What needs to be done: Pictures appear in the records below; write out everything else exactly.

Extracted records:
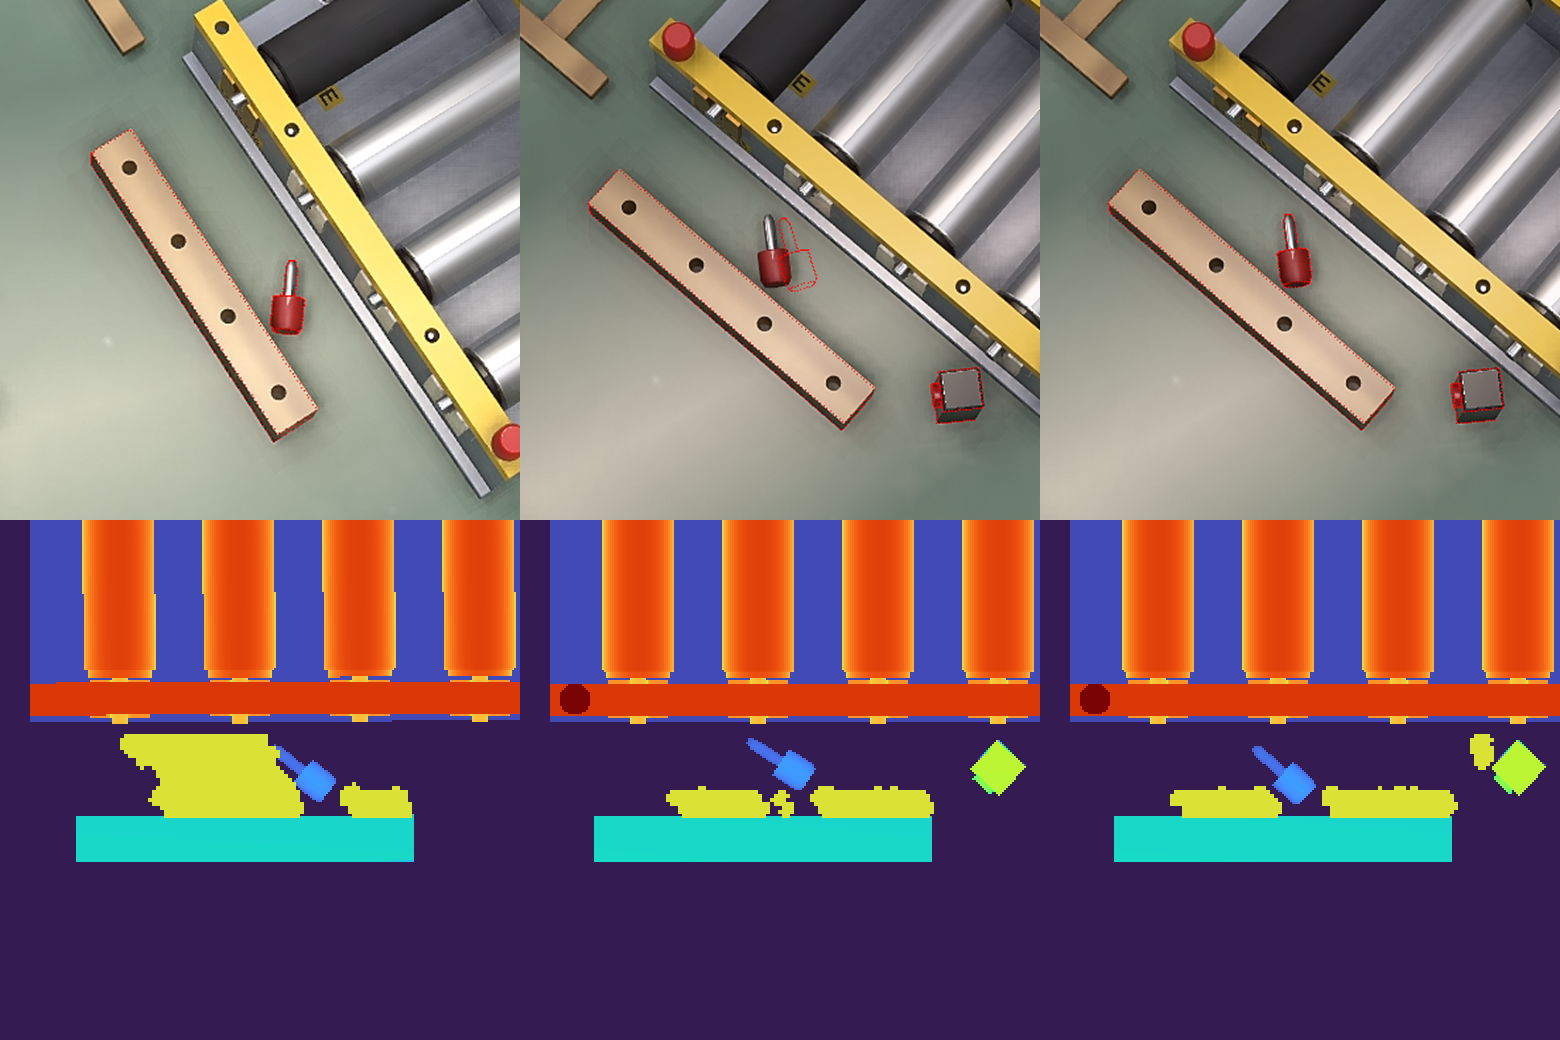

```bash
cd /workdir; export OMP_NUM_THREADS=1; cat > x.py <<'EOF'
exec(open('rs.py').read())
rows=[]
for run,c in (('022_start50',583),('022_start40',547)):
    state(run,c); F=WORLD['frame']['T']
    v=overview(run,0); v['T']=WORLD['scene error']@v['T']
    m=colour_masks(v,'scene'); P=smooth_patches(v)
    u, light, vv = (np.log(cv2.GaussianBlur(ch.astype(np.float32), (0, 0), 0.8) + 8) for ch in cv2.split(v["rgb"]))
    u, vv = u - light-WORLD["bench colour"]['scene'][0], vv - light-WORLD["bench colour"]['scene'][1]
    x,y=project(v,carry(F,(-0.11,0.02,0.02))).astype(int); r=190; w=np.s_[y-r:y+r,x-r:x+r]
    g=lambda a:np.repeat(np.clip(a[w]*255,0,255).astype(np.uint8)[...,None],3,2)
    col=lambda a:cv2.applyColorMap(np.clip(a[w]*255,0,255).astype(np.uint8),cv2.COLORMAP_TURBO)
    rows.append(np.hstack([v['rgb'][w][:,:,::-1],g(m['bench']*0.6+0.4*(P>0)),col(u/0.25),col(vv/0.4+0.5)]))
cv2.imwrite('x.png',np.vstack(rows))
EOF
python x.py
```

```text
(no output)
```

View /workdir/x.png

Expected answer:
```bash
cd /workdir; export OMP_NUM_THREADS=1; cat > x.py <<'EOF'
exec(open('rs.py').read())
rows=[]
for run,c in (('022_start50',583),('022_start40',547)):
    state(run,c); F=WORLD['frame']['T']
    v=overview(run,0); v['T']=WORLD['scene error']@v['T']
    m=colour_masks(v,'scene'); P=smooth_patches(v)
    u, light, vv = (np.log(cv2.GaussianBlur(ch.astype(np.float32), (0, 0), 0.8) + 8) for ch in cv2.split(v["rgb"]))
    u, vv = u - light-WORLD["bench colour"]['scene'][0], vv - light-WORLD["bench colour"]['scene'][1]
    x,y=project(v,carry(F,(-0.11,0.02,0.02))).astype(int); r=190; w=np.s_[y-r:y+r,x-r:x+r]
    g=lambda a:np.repeat(np.clip(a[w]*255,0,255).astype(np.uint8)[...,None],3,2)
    col=lambda a:cv2.applyColorMap(np.clip(a[w]*255,0,255).astype(np.uint8),cv2.COLORMAP_TURBO)
    rows.append(np.hstack([v['rgb'][w][:,:,::-1],g(m['bench']*0.6+0.4*(P>0)),col(u/0.25),col(vv/0.4+0.5)]))
cv2.imwrite('x.png',np.vstack(rows))
EOF
python x.py
```

```text
(no output)
```

View /workdir/x.png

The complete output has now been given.